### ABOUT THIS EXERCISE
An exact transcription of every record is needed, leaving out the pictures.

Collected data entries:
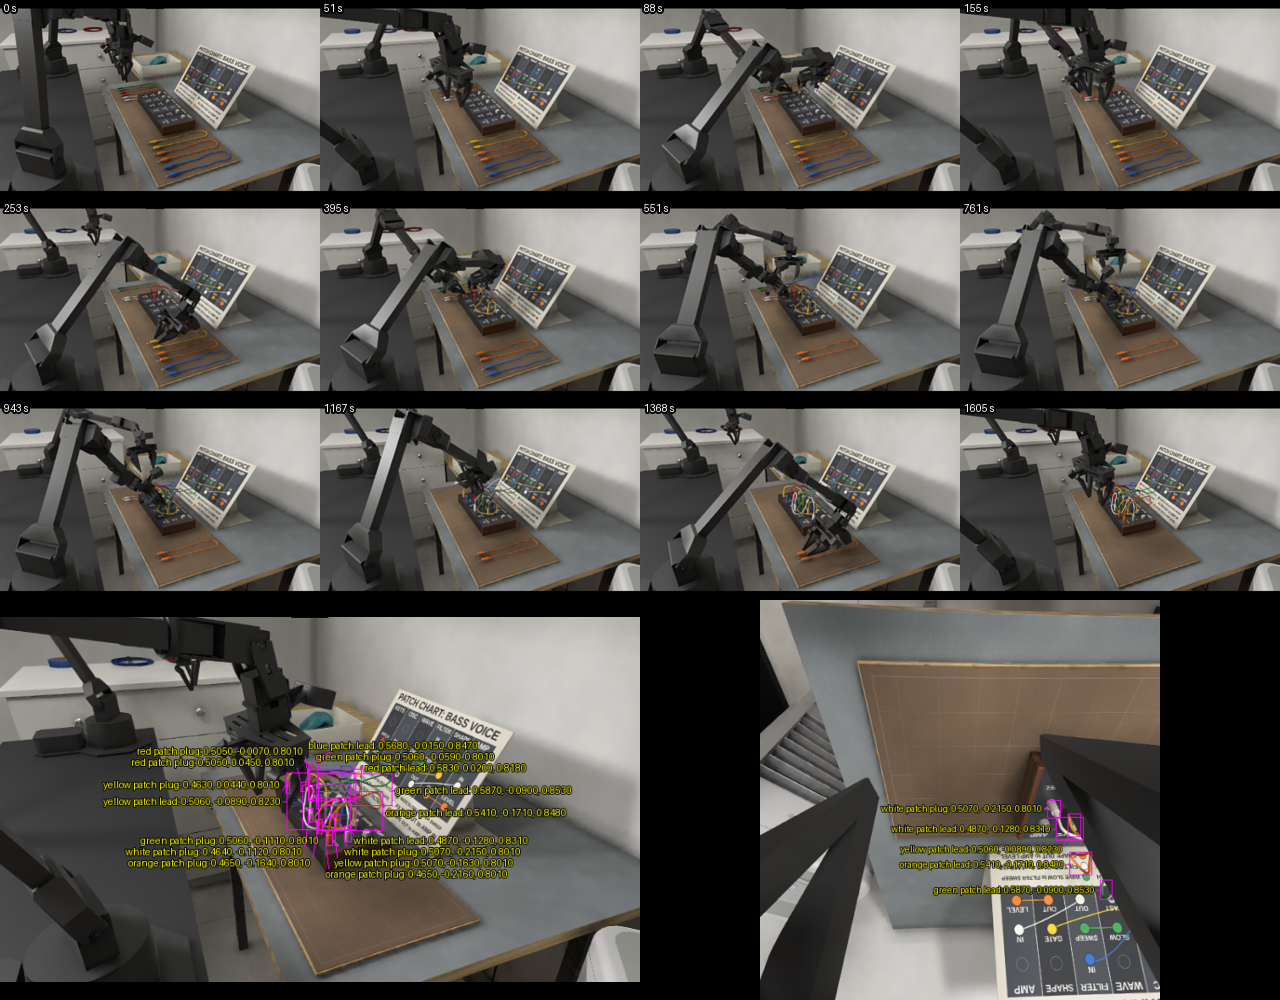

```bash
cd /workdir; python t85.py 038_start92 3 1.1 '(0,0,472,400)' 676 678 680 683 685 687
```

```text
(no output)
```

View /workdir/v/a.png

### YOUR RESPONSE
```bash
cd /workdir; python t85.py 038_start92 3 1.1 '(0,0,472,400)' 676 678 680 683 685 687
```

```text
(no output)
```

View /workdir/v/a.png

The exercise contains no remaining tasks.